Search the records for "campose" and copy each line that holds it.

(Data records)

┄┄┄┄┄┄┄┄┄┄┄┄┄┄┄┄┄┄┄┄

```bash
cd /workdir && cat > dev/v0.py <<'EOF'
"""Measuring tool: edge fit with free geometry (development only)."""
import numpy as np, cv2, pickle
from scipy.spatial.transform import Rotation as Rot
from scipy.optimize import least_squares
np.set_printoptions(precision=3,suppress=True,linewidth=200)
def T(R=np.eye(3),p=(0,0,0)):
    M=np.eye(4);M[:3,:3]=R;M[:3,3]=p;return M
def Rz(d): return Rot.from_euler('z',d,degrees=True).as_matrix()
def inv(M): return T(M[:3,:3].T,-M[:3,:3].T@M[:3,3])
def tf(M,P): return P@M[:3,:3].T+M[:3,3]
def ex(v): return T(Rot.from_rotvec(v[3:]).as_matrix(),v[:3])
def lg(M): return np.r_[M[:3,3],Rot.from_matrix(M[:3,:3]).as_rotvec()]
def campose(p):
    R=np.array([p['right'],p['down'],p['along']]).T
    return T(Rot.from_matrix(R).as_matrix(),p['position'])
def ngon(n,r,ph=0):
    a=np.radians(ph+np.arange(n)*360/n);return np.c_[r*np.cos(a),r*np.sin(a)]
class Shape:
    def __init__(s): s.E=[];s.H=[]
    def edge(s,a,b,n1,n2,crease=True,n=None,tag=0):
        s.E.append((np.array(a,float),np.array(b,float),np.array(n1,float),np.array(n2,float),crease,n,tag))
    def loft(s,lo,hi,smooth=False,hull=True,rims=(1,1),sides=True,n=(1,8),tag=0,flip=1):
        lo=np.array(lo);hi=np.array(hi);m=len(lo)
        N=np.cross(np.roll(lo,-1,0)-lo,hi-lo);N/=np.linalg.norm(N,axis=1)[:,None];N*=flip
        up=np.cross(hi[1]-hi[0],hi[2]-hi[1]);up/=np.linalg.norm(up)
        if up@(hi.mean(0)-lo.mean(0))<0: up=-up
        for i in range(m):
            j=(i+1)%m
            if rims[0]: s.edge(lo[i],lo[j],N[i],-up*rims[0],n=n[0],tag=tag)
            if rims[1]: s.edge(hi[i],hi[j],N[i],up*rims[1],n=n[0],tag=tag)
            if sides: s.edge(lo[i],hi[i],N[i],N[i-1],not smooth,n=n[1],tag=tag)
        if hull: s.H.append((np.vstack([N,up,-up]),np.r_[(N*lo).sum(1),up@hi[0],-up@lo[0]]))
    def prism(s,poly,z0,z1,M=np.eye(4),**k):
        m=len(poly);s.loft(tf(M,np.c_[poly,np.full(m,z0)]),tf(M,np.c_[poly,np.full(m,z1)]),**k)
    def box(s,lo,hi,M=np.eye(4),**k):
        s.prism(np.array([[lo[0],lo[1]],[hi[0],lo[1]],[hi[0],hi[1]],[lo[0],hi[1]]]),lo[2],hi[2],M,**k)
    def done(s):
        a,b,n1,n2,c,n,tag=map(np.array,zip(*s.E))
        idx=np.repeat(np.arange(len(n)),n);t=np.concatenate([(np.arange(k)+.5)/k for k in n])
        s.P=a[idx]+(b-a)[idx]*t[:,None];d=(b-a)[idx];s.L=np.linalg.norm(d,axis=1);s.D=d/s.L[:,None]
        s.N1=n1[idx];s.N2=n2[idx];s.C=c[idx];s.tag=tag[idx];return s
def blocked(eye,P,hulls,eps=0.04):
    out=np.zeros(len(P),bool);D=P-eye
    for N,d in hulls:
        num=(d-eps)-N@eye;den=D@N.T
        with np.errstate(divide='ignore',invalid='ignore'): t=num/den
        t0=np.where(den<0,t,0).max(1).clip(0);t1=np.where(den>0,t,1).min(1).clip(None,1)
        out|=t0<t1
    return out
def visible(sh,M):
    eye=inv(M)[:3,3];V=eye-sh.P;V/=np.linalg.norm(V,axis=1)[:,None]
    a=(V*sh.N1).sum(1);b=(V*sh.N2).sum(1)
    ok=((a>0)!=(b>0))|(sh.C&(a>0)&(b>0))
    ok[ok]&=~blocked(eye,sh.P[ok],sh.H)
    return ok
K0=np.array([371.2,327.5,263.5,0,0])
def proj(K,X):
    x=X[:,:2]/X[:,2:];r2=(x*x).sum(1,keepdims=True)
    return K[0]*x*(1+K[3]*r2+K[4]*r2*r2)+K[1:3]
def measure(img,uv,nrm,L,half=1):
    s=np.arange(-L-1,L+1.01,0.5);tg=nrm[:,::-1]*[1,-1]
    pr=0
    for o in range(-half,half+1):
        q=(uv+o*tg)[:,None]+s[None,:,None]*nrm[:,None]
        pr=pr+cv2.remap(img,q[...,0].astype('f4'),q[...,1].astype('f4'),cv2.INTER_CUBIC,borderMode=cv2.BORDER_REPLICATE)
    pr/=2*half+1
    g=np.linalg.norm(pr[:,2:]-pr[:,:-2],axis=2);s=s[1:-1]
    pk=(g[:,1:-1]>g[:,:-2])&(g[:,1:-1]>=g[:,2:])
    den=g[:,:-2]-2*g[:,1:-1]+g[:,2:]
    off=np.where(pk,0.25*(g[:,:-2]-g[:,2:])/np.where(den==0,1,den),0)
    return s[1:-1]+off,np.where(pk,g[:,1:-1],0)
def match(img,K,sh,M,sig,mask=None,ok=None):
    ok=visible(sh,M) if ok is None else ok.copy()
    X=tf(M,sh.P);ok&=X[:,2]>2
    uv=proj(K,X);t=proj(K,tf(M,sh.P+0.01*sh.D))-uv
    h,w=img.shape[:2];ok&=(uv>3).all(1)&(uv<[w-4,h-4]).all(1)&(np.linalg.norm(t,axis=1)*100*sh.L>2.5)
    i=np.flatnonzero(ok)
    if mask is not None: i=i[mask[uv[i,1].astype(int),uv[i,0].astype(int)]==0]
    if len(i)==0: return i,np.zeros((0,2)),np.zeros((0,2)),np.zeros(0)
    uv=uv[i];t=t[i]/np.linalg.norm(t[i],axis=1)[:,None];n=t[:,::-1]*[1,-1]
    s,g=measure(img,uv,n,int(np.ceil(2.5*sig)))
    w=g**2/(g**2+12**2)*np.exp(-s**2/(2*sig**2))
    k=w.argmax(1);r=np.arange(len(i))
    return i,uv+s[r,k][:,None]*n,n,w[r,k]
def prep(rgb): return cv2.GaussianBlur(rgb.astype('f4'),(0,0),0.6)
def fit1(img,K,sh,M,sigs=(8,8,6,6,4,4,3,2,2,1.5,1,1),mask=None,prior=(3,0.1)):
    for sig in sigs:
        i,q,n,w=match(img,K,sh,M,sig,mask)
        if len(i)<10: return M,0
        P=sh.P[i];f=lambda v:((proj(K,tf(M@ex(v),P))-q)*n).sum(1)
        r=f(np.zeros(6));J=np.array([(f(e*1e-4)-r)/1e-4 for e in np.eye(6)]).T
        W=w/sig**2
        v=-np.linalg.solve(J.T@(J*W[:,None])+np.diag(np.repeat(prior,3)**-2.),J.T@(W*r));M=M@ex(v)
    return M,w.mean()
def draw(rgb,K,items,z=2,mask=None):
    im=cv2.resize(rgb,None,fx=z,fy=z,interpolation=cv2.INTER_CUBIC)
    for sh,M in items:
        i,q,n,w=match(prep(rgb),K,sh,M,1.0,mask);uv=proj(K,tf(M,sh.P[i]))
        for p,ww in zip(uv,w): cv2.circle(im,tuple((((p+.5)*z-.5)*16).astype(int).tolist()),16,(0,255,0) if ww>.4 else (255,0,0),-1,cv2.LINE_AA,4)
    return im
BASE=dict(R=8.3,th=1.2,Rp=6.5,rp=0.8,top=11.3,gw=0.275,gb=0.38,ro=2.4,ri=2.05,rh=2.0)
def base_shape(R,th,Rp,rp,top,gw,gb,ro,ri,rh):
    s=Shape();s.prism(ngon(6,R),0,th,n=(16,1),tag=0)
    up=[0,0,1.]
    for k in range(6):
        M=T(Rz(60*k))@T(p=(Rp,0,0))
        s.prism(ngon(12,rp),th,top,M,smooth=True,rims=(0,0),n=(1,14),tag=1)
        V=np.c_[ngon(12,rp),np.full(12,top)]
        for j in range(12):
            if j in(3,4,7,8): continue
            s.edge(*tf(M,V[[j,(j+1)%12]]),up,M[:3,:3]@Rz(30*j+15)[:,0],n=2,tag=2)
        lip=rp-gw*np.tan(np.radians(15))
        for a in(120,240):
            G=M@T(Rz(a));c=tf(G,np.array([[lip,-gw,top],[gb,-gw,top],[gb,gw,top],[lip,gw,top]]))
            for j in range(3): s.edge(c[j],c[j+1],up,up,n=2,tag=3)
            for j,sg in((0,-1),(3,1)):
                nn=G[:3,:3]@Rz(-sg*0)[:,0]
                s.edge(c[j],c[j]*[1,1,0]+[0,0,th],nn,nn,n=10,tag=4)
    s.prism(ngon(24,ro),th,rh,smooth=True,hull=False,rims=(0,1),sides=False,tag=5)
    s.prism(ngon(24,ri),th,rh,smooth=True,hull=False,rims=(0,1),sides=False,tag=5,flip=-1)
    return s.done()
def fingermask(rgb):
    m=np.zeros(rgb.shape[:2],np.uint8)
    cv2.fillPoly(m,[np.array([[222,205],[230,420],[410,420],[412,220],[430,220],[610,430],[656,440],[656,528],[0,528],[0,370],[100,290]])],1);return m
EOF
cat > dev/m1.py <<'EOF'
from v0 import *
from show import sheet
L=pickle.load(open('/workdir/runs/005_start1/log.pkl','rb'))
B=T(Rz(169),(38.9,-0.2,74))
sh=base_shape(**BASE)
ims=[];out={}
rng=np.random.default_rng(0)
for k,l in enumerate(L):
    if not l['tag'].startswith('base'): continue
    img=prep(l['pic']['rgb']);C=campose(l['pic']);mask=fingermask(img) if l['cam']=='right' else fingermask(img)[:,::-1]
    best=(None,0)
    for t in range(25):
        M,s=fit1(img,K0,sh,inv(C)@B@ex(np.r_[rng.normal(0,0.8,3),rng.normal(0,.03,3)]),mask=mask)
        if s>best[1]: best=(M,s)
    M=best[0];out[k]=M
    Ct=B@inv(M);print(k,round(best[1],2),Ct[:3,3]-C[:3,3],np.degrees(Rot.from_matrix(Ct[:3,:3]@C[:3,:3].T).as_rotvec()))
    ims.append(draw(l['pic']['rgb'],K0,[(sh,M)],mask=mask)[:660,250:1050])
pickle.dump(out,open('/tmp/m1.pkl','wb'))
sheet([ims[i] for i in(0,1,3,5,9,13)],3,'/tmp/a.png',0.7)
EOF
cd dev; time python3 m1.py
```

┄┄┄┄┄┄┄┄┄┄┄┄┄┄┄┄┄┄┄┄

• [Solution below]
def campose(p):
    img=prep(l['pic']['rgb']);C=campose(l['pic']);mask=fingermask(img) if l['cam']=='right' else fingermask(img)[:,::-1]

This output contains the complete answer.